A federal plan to manage the coming “solar waste tsunami” of retired panels has missed its start date, leaving states and the solar industry to patch together their own rules for retiring the panels. Fifteen states have no rules at all.
As EPA Stalls, States Are
Left to Handle Solar Panel Waste
Rambo Talabong / Inside Climate News
SAVANNA, Ga. (October 18, 2025) —What happens when a solar panel dies?
The vexing question hung last week over the Solar Energy Industries Association (SEIA) sustainability conference, the first of its kind for the nonprofit representing America’s solar industry.
According to the International Energy Agency, up to 78 million tons of solar panels are expected to retire around the world by 2050, the largest waste stream of any clean-energy technology in history. Dubbed the “solar waste tsunami,” the wave of these retirements is projected to accelerate through the 2030s and 2040s as the first generation of large-scale solar farms reaches the end of its life.
To get ahead of this looming waste crisis, the Environmental Protection Agency announced in 2023 that it would craft a new rule to reclassify retired solar panels as “universal waste,” a category for materials that need specialized handling, like batteries, pesticides and mercury-containing devices.
“This change in the Resource Conservation and Recovery Act regulations, once finalized,” should benefit the wide variety of establishments generating and managing solar panel waste by providing a clear, practical system for handling discarded solar panels,” the EPA said.
The rulemaking was supposed to begin in June 2025 and be completed by December 2026, according to the EPA’s policymaking timetable in the Federal Registry.
“They were supposed to come out with this proposed rulemaking in June of this year, but we didn’t see that yet,” Anna Weitz, a clean energy engineer with the North Carolina Clean Energy Technology Center, said during a panel discussion on national and local policy on solar panel decommissioning. The technology center tracks policies on solar panel waste.

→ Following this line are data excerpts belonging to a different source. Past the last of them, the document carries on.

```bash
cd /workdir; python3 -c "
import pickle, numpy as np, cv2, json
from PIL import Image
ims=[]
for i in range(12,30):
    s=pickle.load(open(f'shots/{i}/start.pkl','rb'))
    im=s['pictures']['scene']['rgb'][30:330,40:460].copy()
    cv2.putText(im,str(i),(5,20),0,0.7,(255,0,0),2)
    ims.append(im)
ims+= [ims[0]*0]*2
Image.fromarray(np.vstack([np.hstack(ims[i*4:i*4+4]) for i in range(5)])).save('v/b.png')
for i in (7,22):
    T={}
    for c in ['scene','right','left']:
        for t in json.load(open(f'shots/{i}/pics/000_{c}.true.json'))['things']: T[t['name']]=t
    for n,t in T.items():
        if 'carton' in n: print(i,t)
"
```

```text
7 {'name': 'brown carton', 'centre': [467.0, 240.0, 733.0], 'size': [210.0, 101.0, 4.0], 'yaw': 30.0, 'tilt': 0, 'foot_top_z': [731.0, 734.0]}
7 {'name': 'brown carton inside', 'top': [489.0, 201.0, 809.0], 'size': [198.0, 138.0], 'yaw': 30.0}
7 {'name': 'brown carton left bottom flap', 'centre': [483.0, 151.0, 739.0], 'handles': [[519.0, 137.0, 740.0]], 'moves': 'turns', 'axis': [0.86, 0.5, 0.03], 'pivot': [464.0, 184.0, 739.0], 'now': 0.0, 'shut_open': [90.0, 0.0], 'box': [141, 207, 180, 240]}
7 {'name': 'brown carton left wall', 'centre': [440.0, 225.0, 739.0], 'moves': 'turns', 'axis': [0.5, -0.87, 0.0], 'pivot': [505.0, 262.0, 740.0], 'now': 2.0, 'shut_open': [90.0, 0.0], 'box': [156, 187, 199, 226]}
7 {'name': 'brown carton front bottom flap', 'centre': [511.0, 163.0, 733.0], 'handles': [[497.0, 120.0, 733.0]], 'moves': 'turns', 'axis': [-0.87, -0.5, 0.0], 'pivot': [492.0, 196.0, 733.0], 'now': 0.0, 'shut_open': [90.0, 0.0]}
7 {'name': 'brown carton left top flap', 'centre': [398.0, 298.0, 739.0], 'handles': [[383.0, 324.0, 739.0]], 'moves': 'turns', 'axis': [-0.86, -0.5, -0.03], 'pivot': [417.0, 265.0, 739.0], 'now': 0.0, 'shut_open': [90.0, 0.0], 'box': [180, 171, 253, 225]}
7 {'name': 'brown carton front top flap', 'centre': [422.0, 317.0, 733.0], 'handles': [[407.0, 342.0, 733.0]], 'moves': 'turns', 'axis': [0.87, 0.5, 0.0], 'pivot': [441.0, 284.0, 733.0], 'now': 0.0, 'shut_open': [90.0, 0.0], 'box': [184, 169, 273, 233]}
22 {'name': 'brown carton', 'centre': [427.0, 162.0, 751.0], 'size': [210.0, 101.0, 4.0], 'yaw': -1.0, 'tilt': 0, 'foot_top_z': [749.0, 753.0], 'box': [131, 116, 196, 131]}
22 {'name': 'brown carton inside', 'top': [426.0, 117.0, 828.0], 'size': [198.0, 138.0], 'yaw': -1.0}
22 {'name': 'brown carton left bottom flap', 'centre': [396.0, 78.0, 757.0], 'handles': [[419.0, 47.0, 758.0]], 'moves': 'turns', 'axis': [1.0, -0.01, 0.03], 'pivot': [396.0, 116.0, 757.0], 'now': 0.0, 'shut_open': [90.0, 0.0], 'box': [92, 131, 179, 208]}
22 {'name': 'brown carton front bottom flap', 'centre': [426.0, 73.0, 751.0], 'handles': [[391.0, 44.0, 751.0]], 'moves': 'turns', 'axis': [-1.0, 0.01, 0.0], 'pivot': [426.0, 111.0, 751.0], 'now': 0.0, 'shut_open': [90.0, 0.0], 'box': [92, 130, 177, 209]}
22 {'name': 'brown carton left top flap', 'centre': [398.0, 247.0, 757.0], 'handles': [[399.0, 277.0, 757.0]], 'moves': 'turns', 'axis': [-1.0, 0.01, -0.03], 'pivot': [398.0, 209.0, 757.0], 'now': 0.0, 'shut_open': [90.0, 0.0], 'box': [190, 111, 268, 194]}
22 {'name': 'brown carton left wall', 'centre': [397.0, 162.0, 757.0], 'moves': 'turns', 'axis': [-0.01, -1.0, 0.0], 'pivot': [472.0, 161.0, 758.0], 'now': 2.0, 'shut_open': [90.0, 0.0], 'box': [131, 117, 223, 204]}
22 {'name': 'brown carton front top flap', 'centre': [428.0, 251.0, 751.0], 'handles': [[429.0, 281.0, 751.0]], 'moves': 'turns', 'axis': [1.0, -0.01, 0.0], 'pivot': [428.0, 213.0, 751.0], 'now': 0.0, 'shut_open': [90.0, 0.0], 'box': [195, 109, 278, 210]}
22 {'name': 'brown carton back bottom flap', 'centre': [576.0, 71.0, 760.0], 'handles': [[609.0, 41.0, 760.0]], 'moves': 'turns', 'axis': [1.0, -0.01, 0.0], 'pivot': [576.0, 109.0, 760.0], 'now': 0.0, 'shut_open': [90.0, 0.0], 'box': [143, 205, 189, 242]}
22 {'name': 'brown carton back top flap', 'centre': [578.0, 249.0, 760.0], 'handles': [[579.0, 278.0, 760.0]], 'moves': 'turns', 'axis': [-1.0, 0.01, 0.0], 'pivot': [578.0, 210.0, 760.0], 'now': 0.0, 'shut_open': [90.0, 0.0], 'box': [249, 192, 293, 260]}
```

Asked for comment, the EPA said in an email that it has revised its rulemaking calendar to start in February 2026 and finish by August 2027.
The delay leaves the U.S. without a federal framework for managing millions of tons of panels nearing the end of their 25- to 30-year lifespans.
To understand why solar panel decommissioning and recycling matters and how it works requires knowledge of the materials involved. A solar panel is mostly glass (about 70 to 80 percent), with 10 percent aluminum, 10 percent polymers and a small but valuable mix of silver, copper, tin and lead. To recycle them, those layers have to be painstakingly separated.
Decommissioning is the process of dismantling and disposing of panels that have reached the end of their lives and ensuring the sites they occupied are left safe and stable. Ideally, recycling is part of that process, allowing valuable materials inside the panels to be recovered rather than discarded.
Glass can be reused for new panels or bottles. Silver and copper can be melted down and sold. But lead and other heavy metals are toxic, requiring careful extraction and disposal to prevent leaching into soil or groundwater.
“Solar panels aren’t just an installation, where you leave them and forget them. We have end-of-life solutions that are responsible, that are well thought out, that are … a very attractive business,” said Adam Sokolski, the policy director at EDF Renewables North America, the clean energy subsidiary of the France-owned utility giant.
So far, 35 states have adopted some form of solar decommissioning or waste policy, according to a tracker managed by the N.C. Clean Energy Technology Center. Of them, less than 10 have policies to recycle the retiring panels.
The remaining 15 states, including solar powerhouses Florida and Arizona, still have no statewide rules for retiring of panels. In those places, unless local governments act, most retired panels end up in landfills, where their valuable metals are lost and their toxins can leach into the environment.
New Jersey is one of the few states where both state and local governments oversee solar projects. Its Right to Farm Act requires that projects on farmland include decommissioning as part of their conservation plans, filed with the local soil conservation district. In the Pinelands reserve, developers must add a similar plan to their landscaping proposal. The state doesn’t require funds to be set aside for cleanup, but local governments may.
The demand to properly recycle or dispose of these expired panels has led to a nascent but growing industry of solar panel recyclers, mostly third-party companies that solar companies contract to handle the recycling and disposal process. Many of the recyclers gathered here at the solar industries conference, wanting consistent guidance on how to do their jobs.
Without federal regulations, states have been forced to go their own way, with recyclers following “inconsistent” rules, said Weitz.
“The goal of policy is to establish a level of certainty,” said Connor Hogan, chief financial officer of solar recycling company OnePlanet.
To create stable demand, many of these recyclers want states and local governments to pass a baseline policy of enforcing landfill bans, which would forbid developers from throwing expired solar panels away and instead seek out recycling firms.